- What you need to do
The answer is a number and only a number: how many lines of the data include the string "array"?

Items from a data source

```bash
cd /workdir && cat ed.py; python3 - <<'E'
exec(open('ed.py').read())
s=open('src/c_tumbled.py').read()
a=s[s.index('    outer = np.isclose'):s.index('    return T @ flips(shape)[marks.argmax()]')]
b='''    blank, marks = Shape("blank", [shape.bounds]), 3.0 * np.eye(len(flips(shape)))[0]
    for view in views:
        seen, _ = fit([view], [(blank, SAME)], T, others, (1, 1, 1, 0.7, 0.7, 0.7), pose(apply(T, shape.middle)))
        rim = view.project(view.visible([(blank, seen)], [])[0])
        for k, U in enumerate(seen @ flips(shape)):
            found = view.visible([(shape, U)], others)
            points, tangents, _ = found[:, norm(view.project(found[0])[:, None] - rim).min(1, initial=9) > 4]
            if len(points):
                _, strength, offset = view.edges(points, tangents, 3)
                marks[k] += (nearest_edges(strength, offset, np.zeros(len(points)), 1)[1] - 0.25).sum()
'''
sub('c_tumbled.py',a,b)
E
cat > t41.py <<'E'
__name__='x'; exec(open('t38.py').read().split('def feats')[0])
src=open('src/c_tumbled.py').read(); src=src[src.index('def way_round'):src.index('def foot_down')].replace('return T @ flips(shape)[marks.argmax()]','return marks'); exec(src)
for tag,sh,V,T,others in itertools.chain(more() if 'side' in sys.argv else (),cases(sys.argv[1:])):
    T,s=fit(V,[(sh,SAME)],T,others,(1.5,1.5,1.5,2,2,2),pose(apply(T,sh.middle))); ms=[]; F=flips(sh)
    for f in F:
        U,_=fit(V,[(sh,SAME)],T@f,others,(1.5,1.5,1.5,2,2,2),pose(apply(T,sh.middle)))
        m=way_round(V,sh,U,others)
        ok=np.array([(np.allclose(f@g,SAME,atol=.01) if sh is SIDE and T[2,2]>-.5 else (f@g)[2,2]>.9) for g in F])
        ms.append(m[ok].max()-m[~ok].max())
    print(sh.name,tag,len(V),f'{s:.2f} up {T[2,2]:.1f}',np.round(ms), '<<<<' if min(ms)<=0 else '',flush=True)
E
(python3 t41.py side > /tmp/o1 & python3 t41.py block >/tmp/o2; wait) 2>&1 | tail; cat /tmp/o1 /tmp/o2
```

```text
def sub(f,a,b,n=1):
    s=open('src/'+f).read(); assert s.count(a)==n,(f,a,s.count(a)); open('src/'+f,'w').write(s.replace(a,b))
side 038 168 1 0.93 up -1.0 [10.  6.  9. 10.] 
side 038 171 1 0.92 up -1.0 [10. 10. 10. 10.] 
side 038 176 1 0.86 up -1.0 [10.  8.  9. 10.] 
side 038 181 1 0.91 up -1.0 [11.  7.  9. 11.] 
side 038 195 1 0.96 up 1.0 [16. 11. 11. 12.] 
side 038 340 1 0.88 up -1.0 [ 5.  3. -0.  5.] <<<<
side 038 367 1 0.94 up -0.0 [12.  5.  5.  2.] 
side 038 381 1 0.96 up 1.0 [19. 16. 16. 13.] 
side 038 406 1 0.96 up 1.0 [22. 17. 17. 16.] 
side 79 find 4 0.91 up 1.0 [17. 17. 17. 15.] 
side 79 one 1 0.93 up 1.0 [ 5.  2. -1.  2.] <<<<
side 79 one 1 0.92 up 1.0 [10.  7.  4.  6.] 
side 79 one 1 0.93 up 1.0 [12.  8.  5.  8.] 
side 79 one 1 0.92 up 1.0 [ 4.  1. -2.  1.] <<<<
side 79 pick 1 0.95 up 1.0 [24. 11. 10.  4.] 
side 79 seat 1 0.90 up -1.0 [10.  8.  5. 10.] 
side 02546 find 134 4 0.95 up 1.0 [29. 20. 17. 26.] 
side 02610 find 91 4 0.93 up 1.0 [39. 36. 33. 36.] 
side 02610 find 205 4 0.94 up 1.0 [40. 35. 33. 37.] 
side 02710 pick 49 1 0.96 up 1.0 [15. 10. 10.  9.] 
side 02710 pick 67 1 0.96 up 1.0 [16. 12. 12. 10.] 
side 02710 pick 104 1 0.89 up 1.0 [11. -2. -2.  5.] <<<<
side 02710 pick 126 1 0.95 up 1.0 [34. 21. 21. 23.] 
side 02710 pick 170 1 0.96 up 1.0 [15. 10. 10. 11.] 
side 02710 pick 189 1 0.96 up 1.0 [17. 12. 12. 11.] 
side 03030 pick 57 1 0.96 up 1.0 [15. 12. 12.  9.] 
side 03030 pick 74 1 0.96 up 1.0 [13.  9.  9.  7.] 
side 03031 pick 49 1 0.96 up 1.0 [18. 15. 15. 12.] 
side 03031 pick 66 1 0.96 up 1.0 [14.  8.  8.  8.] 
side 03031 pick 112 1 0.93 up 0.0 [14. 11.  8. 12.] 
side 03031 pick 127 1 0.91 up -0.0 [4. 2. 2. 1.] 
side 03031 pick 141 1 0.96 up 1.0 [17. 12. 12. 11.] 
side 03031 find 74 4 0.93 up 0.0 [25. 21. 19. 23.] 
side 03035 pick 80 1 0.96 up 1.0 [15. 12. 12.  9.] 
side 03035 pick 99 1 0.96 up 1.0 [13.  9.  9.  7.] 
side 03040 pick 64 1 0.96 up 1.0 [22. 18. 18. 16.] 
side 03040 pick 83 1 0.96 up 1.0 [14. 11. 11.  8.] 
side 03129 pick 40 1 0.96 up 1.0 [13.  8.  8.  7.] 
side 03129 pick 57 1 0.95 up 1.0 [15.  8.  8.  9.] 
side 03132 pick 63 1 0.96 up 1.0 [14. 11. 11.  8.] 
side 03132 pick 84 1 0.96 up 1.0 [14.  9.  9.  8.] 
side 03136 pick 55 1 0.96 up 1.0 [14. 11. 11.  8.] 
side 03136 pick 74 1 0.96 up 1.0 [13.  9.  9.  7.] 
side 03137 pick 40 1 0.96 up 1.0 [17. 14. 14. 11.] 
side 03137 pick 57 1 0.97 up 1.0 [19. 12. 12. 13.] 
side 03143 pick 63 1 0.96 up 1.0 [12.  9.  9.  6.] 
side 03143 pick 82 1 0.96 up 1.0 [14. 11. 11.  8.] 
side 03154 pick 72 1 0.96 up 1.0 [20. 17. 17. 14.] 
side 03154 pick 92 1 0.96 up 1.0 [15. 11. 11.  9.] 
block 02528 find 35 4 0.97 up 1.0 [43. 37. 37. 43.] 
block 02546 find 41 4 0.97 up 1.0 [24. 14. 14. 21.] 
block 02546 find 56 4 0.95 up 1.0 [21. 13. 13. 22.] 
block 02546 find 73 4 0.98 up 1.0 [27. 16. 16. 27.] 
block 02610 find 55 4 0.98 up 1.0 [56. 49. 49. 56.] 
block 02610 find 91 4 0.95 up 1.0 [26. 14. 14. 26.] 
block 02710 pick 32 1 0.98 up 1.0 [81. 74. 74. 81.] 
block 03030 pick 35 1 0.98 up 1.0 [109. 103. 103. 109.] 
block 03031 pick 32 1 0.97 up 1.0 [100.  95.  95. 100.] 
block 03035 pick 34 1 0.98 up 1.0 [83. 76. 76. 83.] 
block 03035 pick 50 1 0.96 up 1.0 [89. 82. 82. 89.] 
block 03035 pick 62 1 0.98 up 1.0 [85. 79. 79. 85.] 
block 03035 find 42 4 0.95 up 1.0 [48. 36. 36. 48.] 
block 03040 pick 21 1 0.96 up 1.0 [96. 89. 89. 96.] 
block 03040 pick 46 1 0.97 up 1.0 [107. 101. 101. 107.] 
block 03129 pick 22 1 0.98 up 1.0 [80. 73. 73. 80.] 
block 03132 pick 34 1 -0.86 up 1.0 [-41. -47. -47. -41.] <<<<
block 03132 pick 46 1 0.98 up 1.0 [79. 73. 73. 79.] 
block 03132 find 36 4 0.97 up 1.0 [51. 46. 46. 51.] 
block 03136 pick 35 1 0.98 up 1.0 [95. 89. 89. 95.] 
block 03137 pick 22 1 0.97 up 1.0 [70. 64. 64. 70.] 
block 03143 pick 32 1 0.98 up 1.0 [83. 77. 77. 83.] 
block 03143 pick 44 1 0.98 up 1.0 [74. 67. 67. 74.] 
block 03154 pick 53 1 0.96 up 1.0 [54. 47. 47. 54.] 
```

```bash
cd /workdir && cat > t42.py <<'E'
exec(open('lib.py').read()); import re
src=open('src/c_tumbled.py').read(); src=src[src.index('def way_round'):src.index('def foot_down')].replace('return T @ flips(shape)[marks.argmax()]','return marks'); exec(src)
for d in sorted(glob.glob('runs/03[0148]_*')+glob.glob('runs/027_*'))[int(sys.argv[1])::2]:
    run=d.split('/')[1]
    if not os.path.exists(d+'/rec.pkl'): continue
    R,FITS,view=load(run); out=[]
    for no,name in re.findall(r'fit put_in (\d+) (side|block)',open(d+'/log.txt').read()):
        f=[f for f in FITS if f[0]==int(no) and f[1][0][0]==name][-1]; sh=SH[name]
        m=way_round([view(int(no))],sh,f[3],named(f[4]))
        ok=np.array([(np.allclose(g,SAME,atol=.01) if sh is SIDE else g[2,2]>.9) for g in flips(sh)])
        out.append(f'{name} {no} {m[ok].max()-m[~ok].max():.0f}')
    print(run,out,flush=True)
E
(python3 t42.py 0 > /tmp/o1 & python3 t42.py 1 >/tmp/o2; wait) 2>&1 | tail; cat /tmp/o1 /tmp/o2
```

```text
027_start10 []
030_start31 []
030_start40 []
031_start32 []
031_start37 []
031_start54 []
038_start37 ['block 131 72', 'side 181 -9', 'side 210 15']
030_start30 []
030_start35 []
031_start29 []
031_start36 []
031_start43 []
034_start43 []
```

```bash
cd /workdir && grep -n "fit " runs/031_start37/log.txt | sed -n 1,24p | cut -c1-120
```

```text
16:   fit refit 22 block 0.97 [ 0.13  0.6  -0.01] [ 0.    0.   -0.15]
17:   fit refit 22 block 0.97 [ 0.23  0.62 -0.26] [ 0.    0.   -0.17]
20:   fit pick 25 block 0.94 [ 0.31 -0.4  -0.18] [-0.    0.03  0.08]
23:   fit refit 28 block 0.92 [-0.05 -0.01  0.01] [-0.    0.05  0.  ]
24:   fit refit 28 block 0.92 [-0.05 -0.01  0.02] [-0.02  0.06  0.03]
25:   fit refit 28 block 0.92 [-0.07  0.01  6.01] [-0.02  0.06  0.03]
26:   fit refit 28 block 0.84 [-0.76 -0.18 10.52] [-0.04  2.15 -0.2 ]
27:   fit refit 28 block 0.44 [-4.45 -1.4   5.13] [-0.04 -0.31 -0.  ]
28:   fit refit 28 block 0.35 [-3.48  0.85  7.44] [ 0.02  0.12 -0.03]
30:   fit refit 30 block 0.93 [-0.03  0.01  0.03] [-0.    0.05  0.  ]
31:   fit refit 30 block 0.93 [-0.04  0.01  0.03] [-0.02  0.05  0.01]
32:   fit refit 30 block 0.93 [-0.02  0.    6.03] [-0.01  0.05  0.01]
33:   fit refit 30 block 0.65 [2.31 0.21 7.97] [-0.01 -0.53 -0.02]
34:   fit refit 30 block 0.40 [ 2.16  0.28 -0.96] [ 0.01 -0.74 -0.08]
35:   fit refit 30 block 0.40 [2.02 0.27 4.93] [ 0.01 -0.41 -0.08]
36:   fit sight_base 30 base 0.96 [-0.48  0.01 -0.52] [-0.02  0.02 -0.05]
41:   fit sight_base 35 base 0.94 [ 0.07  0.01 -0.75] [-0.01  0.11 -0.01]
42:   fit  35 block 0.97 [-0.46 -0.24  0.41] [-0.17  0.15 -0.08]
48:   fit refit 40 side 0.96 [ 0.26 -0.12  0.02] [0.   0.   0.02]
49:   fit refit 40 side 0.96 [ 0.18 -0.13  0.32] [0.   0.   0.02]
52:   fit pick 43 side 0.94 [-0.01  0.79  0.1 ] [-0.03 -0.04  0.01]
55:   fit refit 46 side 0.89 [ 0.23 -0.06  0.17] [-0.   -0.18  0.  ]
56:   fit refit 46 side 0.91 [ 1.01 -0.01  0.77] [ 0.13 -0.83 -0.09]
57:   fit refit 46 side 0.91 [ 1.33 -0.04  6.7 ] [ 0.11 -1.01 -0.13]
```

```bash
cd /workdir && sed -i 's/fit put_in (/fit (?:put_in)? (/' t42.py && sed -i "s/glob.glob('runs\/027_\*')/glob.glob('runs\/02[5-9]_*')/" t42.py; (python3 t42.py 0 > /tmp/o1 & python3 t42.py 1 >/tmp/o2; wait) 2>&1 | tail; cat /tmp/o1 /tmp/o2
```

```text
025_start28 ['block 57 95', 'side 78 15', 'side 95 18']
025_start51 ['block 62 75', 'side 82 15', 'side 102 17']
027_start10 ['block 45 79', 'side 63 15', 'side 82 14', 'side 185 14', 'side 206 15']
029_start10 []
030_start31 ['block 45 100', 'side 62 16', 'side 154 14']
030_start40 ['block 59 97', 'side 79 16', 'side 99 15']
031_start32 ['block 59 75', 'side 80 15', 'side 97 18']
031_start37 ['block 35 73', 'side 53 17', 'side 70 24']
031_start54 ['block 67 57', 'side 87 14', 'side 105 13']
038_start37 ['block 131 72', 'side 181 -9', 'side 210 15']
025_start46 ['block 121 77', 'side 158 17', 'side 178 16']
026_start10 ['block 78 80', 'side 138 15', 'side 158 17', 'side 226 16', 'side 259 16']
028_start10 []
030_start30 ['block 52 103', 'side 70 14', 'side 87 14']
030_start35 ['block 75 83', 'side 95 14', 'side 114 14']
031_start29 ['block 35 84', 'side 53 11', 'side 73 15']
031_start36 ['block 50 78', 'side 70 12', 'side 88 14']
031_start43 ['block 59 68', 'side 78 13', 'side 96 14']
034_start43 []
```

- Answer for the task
2